Postcards became popular at the turn of the 20th century, according to collectorsweekly.com, and are still collected by aficionados of photography, advertising and local history, among others.  Vincent’s collection is primarily of professional postcards but includes some amateur cards.

The pastor’s passion for postcards began innocently enough, almost 30 years ago when he was in his mid-20s. “I used to go to postcard shows; and I just like architecture,” he recalled. “And I realized that I couldn’t buy every building I liked postcard-wise. I don’t even know how it started, but I thought about courthouses, and it was a measurable goal, and I like measurable goals.”

Starting out, he got a list of counties from the World Almanac, and he was off. “In those days, there were a lot of private postcard dealers across the country where you could write to them and they would send you postcards,” said Vincent, 55, a history buff who once considered becoming a history teacher. He houses his physical postcard collection in old real estate file cabinets at his home in the Frederick County, Md. town of New Market.

 

Photo by Ryan Nakielny

The Rev. Keith Vincent stands in front of the former county courthouse in Frederick County, Md., which now serves as City Hall for the city of Frederick.
 

Today, he’s more likely to find the cards he wants on eBay, where they can fetch $100 to $150 apiece, depending on demand. He estimates that over the years he’s spent “thousands and thousands” of dollars on his hobby, including travel and 45 to 50 books about courthouses.

“I’ve probably spent about four or five thousand (dollars) a year when it comes down to it with just buying cards,” Vincent said, adding that there’s dearth of postcards currently available.

In documenting county and parish courthouses, he has visited almost 2,500 counties and their county seats. “Since a lot of these towns now have built new courthouses, and for the most part, most towns don’t make postcards anymore, I go to the town to take a picture of it,” he explained. He also returns to places previously visited when a new courthouse is built. His schedule as associate pastor at Mt. Airy Baptist Church in Mt. Airy, Md. often allows him to “put two weeks together” and hit the road. The fact that he’s single also helps.

He recently returned from a trip to South Dakota, Nebraska and “bits of” Montana, Wyoming and Iowa, where he “finished up” the Hawkeye State.

That leaves California, Oregon, Nevada and Arizona that he has yet to visit — “And of course, there are four counties in Hawaii that I would like to get to,” Vincent said.

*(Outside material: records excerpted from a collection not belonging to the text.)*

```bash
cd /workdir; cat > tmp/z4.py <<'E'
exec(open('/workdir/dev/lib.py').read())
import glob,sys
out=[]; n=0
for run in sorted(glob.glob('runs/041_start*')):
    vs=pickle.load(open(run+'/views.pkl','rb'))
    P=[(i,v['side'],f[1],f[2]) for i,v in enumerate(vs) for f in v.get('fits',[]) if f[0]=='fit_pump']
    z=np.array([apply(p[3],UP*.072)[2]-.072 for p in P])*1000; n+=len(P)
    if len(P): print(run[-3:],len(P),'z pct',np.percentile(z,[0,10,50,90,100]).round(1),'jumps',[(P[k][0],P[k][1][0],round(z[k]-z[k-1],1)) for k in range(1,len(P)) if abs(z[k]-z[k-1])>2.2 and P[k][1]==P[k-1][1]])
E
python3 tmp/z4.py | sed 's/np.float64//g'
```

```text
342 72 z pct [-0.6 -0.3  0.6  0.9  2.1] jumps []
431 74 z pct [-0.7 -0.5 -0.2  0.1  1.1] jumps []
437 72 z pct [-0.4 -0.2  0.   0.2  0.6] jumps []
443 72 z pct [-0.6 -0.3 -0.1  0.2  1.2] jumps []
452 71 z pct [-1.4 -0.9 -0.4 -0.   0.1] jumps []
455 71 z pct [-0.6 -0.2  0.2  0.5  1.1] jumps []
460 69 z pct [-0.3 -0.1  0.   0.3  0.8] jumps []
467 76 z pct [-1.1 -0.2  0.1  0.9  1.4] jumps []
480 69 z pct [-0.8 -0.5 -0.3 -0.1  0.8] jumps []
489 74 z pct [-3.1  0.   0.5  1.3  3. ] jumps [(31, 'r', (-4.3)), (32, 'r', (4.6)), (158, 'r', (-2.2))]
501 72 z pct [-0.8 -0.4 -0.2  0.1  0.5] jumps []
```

The 50th state may be more of a challenge, since he has driven to the states he’s visited thus far. As for the 49th state, he has no plans to visit Alaska because he doesn’t consider its boroughs’ courthouses to be county buildings in the same sense as those in the Lower 48 — many of them formerly were federal buildings, he said.

The postcard-collecting pastor put 6,800 miles on a rental car during his recent swing through the Great Plains. In his early collecting days, he would take his parents along as a vacation for them. His surviving parent, his mother, can no longer take the rigors of the road.

High on his list of courthouses to visit is the 1929 Pima County Courthouse in Tuscon, Ariz., a Spanish Colonial Revival structure of pink stucco-covered brick, Moorish arches and a dome covered by ceramic tiles. One of his personal favorite postcards features a 100-year-old image from Tripp County, S.D., showing the courthouse being moved by locomotive from the town of Lamro to Winner.

Many historic courthouse buildings no longer serve a judicial function. Some have been converted to county offices, museums, even restaurants, Vincent said. And browsing through courthousehistory.com, one can witness the evolution of courthouse architecture — from late-19th- and early-20th-century grandeur, to a more utilitarian style in modern buildings.

Today’s courthouses can be sterile and “ugly” places, Vincent said. “In some counties, the courthouse doesn’t symbolize anything.” But in others, it remains a part of “the coming together of the community at the courthouse square, and they’re just gorgeous buildings.” He created his website, in part, to tout their historical value and has about 500 images yet to add.

“A lot of people don’t realize that such a building preceded the one that’s standing now,” he said, hoping that by sharing his images he might “encourage people to keep what they have.”

York County, Neb. didn’t keep what it had, a fact lamented by County Commissioner Kurt Bulgrin. He happened upon Vincent’s website while doing online research a few years ago. He brought it to the attention of Larry Dix, the Nebraska state association executive.

Bulgrin regrets that his home county’s historic 1888 courthouse was torn down and replaced by a nondescript brick box of a building in the 1970s. According to local lore, he said, it created such a stir that voters attempted to recall the entire five-member County Board, succeeding in unseating two commissioners.

“Even though I never personally saw our old courthouse in York, I still kind of get a little upset about the fact that they tore it down — that future generations couldn’t even enjoy that grand old building,” Bulgrin said.

Now they can, albeit virtually, thanks to Keith Vincent’s online collection.